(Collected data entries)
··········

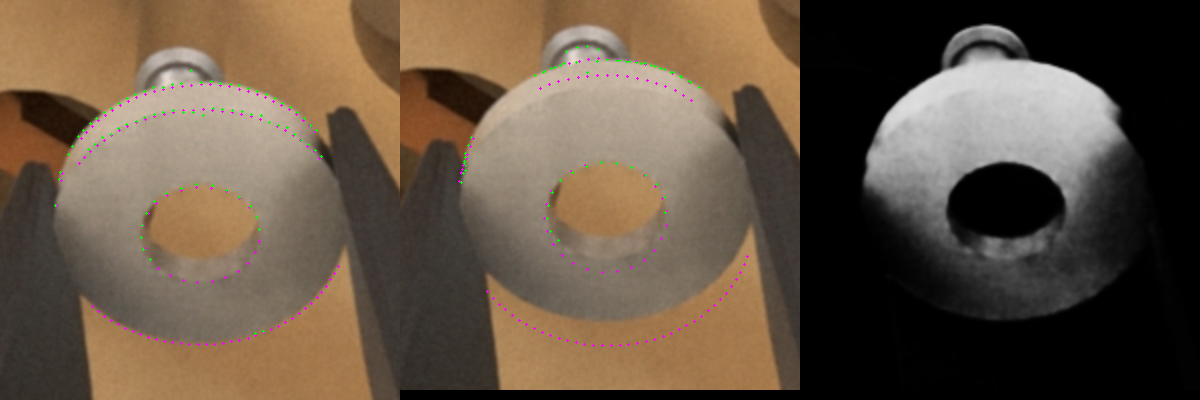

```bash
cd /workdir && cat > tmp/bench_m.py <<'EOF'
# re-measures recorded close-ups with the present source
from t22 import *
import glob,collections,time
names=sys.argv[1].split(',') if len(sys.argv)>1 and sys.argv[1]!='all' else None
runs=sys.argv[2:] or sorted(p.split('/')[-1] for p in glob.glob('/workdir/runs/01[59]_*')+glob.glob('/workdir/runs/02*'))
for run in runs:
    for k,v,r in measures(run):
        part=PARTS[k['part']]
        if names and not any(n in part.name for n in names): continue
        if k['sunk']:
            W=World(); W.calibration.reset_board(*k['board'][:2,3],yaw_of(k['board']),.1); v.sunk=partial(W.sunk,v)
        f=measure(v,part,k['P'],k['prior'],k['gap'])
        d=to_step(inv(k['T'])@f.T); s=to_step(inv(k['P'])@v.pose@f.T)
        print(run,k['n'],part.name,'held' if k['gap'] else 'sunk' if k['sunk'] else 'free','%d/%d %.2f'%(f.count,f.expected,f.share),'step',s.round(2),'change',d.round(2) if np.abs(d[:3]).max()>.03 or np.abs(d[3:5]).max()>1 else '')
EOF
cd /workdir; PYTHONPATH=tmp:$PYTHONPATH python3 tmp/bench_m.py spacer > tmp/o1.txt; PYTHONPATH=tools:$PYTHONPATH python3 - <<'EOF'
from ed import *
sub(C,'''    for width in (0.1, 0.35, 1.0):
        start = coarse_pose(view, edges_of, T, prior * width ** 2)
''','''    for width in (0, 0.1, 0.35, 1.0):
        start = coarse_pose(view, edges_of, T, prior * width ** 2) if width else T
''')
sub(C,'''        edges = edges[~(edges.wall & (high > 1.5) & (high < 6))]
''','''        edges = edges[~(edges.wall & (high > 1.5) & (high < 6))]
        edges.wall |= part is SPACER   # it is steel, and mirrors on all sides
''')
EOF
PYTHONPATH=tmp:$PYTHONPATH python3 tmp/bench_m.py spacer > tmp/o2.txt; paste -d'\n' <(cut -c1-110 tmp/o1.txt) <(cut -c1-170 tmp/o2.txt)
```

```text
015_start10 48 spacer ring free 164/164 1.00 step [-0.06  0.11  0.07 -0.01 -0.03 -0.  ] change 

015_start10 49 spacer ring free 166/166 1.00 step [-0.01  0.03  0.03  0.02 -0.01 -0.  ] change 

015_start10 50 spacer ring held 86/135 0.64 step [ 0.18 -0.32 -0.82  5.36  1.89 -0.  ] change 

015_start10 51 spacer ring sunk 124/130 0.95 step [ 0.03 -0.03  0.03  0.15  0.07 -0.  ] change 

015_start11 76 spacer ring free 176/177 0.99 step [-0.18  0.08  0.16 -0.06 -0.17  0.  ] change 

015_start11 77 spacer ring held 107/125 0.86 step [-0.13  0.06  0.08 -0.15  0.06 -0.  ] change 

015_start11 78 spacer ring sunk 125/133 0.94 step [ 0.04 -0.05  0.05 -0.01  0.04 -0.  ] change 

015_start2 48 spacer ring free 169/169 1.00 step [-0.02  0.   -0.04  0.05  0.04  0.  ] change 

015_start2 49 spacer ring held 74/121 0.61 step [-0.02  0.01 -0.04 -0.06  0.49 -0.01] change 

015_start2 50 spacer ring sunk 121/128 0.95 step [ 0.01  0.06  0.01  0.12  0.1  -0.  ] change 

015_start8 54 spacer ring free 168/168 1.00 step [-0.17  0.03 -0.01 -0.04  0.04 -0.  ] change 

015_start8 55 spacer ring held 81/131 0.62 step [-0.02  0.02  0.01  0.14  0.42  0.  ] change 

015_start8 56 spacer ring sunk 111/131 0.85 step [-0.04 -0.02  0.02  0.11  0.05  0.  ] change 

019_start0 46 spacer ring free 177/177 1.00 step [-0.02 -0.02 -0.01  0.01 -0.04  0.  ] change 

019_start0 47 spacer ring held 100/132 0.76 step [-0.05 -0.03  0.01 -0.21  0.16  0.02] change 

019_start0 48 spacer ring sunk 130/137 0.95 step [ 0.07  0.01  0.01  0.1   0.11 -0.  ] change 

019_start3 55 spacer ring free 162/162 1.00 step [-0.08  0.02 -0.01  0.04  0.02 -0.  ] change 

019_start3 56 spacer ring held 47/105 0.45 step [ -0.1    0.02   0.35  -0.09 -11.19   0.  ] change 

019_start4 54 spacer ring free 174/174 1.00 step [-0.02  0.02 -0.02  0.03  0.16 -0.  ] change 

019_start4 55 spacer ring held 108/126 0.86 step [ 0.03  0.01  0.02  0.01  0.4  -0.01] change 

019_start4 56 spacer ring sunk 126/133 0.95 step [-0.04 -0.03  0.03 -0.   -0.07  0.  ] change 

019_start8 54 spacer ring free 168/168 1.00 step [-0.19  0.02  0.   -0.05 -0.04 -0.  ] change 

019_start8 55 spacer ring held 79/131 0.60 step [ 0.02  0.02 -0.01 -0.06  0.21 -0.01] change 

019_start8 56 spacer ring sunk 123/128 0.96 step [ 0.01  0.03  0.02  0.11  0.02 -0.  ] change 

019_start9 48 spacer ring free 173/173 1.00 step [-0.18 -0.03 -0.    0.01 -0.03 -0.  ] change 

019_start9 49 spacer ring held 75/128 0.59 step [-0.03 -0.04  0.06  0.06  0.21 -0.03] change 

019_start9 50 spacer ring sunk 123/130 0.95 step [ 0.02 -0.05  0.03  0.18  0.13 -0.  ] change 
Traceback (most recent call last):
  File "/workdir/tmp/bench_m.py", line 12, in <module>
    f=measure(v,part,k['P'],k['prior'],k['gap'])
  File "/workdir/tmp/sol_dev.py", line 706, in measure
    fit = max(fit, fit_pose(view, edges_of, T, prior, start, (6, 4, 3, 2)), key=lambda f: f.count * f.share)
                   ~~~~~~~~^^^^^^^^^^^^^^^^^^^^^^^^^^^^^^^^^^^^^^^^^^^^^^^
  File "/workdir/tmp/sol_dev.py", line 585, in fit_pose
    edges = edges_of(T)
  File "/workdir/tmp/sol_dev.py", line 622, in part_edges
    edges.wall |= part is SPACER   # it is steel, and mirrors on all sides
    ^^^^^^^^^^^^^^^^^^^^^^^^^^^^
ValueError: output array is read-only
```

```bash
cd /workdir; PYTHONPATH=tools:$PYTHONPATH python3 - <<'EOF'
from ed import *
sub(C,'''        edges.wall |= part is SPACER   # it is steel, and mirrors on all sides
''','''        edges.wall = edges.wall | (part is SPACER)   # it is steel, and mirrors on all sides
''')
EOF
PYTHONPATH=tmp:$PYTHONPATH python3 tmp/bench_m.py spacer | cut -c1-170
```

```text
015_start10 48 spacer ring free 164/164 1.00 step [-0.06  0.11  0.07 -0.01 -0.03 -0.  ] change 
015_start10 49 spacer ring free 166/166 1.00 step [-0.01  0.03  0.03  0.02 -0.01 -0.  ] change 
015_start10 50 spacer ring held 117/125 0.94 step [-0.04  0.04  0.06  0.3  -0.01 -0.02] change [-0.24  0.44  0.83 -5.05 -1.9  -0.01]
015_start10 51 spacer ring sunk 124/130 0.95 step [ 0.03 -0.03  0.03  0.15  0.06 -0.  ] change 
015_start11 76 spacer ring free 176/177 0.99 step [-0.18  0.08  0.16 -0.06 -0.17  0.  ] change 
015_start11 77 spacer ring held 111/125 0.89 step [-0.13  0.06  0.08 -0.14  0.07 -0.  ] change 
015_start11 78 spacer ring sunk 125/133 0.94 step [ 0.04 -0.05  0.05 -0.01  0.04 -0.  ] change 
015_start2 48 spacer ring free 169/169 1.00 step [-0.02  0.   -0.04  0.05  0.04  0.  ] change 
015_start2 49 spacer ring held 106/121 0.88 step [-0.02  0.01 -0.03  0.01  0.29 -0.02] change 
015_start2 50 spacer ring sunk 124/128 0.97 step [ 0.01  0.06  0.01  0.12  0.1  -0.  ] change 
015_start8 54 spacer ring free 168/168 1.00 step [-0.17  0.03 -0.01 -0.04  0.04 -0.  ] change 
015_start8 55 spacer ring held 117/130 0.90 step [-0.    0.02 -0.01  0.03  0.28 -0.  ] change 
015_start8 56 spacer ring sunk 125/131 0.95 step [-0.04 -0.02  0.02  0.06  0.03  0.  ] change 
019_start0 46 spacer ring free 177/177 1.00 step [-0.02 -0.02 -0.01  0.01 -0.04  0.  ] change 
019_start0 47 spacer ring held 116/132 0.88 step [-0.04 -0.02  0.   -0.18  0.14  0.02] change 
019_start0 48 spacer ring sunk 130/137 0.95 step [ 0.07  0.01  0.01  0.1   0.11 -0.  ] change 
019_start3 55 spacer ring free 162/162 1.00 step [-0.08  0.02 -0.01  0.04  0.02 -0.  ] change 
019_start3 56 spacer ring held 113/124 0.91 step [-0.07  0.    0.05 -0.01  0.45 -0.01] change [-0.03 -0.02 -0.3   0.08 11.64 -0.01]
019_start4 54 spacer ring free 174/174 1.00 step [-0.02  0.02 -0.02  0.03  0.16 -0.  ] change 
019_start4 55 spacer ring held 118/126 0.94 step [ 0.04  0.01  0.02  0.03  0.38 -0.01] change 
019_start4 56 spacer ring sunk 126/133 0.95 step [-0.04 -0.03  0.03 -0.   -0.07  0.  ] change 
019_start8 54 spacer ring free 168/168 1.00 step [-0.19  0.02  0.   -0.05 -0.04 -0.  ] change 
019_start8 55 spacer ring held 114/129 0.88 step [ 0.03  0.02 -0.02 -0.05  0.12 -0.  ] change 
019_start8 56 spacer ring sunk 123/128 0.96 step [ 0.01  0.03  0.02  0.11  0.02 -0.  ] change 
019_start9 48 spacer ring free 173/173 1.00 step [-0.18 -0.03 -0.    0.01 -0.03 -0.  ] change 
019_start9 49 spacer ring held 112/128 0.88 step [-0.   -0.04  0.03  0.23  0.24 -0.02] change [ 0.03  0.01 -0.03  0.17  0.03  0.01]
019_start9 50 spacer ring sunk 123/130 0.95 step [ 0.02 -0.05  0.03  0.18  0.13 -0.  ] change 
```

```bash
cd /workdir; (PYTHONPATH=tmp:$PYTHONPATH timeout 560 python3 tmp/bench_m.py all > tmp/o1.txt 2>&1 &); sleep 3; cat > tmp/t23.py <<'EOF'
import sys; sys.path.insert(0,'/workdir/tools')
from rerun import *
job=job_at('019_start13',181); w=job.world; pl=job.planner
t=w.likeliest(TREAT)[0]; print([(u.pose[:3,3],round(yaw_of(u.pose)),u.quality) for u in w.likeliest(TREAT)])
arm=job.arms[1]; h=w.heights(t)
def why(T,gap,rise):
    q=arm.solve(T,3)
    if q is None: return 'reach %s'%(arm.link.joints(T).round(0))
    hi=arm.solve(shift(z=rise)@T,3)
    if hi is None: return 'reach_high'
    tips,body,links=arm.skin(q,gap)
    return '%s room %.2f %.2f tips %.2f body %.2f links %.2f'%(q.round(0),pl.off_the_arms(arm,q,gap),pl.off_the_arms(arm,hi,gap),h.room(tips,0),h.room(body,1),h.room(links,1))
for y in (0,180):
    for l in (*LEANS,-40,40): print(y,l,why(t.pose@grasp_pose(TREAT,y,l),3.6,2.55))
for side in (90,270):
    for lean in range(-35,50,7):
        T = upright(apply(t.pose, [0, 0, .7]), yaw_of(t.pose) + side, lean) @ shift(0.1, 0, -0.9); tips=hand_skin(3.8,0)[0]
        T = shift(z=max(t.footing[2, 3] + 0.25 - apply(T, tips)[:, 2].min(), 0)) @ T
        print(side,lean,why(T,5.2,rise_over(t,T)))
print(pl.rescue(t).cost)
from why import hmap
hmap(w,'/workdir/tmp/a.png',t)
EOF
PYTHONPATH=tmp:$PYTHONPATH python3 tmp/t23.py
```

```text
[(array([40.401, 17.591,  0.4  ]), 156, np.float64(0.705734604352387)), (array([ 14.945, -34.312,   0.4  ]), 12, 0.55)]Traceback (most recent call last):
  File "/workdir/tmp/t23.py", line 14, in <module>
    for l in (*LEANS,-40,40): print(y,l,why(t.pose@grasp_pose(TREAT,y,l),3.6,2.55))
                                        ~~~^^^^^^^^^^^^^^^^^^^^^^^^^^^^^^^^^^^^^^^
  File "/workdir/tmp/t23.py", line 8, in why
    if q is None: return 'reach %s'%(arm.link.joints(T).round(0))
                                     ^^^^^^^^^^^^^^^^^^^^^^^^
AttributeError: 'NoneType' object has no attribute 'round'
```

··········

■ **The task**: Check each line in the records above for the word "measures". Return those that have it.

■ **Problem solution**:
# re-measures recorded close-ups with the present source
    for k,v,r in measures(run):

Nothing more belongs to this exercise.